Not a media operation, but the deep alliance’s coup

Analysing events as being the AKP’s media operation would be a deficient interpretation. Tayyip Erdoğan undoubtedly wished to silence Cumhuriyet and used his influence over the judiciary to this end. However, were we to conceive this as being the full extent of the affair, we would not have grasped the truth in its full extent and gravity.

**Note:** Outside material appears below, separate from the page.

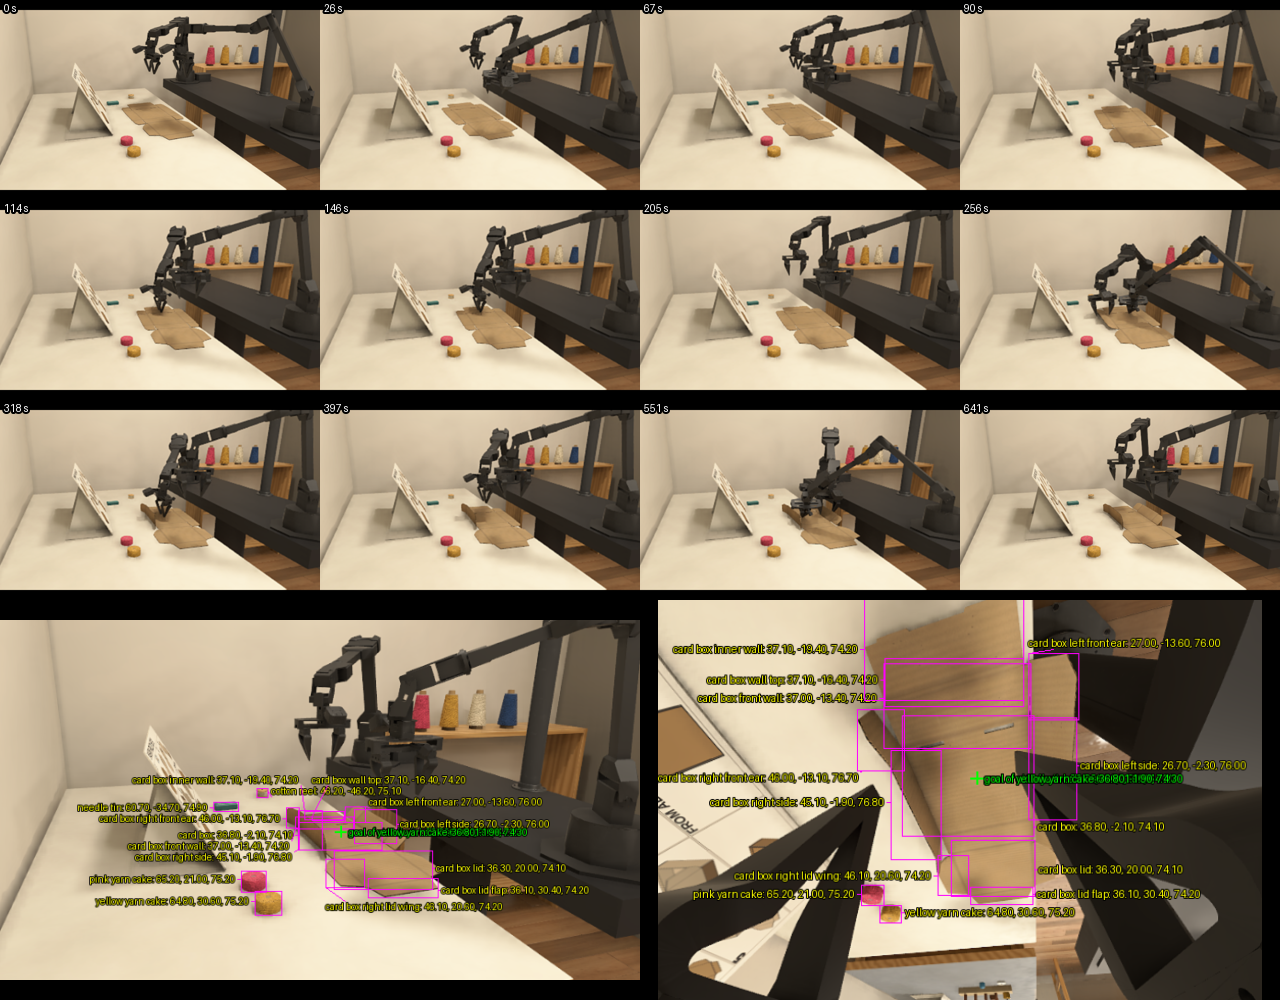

The Cumhuriyet coup came from the deep alliance that the Eurasianist-Ergenekonist wing of the deep state that is strong at this time has formed with Erdoğan’s AKP, the fascistic Turkish nationalism represented by Bahçeli and the neo-nationalists.

The individual who took up the duty in the operation as the moral if not official representative of the secular (large) capital group betrayed this truth true to duty and with pride in informing those in his circle that he had consented to a request from the highest echelons of the state. Cem Küçük, eager to protect Ataturkism (!), in writing, “The newspaper’s basic policy is Ataturk’s enlightenment revolutions. There has of today been a return to the editorial line faithful readers have wished for,” found himself in accord with Sözcü columnist Uğur Dündar who rejoiced, “Cumhuriyet’s castle has been retaken” and Union of Bar Associations’ chair Feyzioğlu, who tweeted, “We can now once more wake up happily every morning to Cumhuriyet.” For his part, Hürriyet columnist Ahmet Hakan also made clear how he had kept his column in passing judgment in a manner redolent of the Cumhuriyet trial’s indictment and grounds for sentencing, “It seemed like an anomaly for Cumhuriyet newspaper to turn into the HDP’s advocate.”

Those who have suffered the most from the Cumhuriyet operation that the deep alliance staged under the cloak of Ataturkism are in my view those valuable, honourable, conscientious journalist colleagues who were inveigled – be it due to their character flaws, ambitions, personal grudges or jealousy, be it down to ideological fanaticism that they thought to be Ataturkism, or be it from naivety out of a sense of allegiance to old friends and memories - by deep functionaries into agreeing to be extras in this operation.

Certainly, everyone bears the weight of their own conscience, but I am saddened on their behalves. They did not deserve this. Or, I wish to ask if they were not acquainted with this state, and especially with the deep will. Or if they are acquainted and in agreement.